Dispositifs de protection contre les chutes

  •  (1) L’employeur fournit un dispositif de protection contre les chutes à toute personne — autre que l’employé qui installe ou démonte un tel dispositif — autorisée à avoir accès :

    • a) à tout secteur non protégé qui est :

      • (i) soit à plus de 2,4 m au-dessus du niveau permanent sûr le plus proche,

      • (ii) soit au-dessus des pièces mobiles d’une machine ou de toute autre surface ou chose sur laquelle il pourrait se blesser en tombant,

      • (iii) soit au-dessus d’une cale ouverte;

    • b) à une structure visée à la partie 2, qui est à plus de 3 m au-dessus d’un niveau permanent sûr;

    • c) à une échelle, à une hauteur de plus de 2,4 m au-dessus du niveau permanent sûr le plus proche, lorsque, en raison de la nature de son travail, il ne peut s’agripper que d’une main à l’échelle.

  • (2) Les composantes du dispositif de protection contre les chutes sont conformes aux normes suivantes :

    • a) la norme Z259.1-F05 de la CSA, intitulée Ceintures de travail et selles pour le maintien en position de travail et pour la limitation du déplacement;

    • b) la norme CAN/CSA-Z259.2.1-F98 (C2008) de la CSA, intitulée Dispositifs antichutes, cordes d’assurance verticales et guides;

    • c) la norme CAN/CSA-Z259.2.2-F98 (C2009) de la CSA, intitulée Dispositifs à cordon autorétractable pour dispositifs antichutes;

    • d) la norme Z259.2.3-F99 (C2004) de la CSA, intitulée Dispositifs descenseurs;

    • e) la norme Z259.10-F06 de la CSA, intitulée Harnais de sécurité;

    • f) la norme Z259.11-F05 de la CSA, intitulée Absorbeurs d’énergie et cordons d’assujettissement;

    • g) la norme CAN/CSA-Z259.12-F01 (C2006) de la CSA, intitulée Accessoires de raccordement pour les systèmes personnels de protection contre les chutes (SPPCC);

    • h) la norme Z259.13-F04 (C2009) de la CSA, intitulée Systèmes de corde d’assurance horizontale flexibles; 

    • i) la norme Z259.16-F04 (C2009) de la CSA, intitulée Conception de systèmes actifs de protection contre les chutes.

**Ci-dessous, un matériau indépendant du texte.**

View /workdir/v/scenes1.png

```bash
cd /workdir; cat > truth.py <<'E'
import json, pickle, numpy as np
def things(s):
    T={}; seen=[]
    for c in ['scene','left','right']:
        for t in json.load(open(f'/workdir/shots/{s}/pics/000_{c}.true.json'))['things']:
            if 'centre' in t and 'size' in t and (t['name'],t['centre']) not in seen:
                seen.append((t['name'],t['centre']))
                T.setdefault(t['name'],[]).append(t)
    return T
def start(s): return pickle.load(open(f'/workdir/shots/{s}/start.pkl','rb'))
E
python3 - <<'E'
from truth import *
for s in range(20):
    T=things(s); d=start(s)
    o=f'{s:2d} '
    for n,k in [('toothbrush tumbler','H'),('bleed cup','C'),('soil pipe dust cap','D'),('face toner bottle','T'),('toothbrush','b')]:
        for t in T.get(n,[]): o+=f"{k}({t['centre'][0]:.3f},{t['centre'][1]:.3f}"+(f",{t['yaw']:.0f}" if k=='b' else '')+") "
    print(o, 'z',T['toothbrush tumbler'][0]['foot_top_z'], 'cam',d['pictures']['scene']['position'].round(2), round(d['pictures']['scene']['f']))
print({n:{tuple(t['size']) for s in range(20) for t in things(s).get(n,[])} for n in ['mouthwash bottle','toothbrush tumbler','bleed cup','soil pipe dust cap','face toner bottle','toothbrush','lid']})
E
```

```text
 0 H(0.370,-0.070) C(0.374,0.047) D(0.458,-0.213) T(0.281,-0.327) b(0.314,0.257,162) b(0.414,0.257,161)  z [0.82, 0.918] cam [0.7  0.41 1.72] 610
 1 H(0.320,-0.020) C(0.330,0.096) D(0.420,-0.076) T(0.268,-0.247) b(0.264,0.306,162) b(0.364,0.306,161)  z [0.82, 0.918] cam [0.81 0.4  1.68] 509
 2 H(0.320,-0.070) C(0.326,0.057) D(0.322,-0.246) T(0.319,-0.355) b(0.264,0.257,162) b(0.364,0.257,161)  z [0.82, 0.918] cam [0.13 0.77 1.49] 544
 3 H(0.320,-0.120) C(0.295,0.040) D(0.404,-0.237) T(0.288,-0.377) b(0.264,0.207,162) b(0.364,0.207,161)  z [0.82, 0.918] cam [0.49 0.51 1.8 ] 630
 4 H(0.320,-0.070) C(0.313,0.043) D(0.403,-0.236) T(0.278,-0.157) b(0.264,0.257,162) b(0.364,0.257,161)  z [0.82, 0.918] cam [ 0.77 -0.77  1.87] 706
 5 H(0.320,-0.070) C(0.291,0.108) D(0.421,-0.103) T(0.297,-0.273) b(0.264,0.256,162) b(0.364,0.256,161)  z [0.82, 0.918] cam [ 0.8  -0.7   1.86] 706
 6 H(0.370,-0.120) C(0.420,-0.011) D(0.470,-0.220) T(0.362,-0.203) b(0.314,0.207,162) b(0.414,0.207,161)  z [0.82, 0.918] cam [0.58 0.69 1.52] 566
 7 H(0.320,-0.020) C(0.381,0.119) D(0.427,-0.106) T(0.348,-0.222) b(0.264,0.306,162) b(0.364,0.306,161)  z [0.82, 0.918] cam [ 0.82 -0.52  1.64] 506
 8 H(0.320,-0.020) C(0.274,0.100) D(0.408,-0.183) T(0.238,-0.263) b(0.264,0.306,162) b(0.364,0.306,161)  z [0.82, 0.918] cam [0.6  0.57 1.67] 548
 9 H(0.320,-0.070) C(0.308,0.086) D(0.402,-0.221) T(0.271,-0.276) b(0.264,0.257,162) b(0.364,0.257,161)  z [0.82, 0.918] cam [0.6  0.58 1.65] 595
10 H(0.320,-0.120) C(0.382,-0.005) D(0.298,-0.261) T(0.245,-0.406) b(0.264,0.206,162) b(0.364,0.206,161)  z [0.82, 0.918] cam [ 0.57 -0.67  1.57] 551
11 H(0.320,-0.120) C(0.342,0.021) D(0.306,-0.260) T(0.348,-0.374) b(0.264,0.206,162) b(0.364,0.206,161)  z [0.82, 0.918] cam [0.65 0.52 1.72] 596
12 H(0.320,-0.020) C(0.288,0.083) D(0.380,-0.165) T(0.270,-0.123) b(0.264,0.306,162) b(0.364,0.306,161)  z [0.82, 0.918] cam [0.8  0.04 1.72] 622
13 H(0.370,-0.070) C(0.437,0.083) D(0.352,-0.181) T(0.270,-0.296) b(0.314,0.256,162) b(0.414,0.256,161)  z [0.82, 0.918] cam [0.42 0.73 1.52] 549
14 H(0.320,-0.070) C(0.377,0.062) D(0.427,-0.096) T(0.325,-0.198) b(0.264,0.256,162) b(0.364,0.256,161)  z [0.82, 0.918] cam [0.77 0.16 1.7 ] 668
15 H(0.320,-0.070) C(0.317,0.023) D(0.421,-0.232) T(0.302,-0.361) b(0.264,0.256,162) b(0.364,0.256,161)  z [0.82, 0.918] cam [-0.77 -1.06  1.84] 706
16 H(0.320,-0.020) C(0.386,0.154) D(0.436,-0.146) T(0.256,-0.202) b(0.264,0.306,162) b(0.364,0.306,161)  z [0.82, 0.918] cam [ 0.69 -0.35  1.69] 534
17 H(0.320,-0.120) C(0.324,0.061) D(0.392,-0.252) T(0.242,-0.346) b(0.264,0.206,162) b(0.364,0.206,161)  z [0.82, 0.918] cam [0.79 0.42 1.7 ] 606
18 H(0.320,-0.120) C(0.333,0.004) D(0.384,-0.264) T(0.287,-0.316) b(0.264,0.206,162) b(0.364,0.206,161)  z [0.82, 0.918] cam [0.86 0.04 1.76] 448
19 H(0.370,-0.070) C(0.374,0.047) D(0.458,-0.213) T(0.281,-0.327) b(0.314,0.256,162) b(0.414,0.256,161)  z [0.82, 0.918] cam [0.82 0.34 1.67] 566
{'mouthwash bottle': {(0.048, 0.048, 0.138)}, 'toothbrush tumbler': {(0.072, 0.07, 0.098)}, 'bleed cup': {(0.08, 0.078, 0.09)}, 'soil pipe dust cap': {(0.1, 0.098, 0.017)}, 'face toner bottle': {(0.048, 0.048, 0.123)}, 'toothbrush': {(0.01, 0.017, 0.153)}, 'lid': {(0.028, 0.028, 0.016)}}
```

  • (3) Le point d’ancrage du dispositif de protection contre les chutes doit pouvoir résister à une force de 17,8 kN.

  • (4) Le dispositif de protection contre les chutes empêche la personne qui l’utilise, à la fois :

    • a) d’être soumise à une force d’arrêt supérieure à 8 kN;

    • b) de faire une chute libre de plus de 1,2 m.

  • (5) L’employeur fournit de l’entraînement et de la formation sur les procédures à suivre à l’employé qui doit installer ou démonter un dispositif de protection contre les chutes au lieu de travail.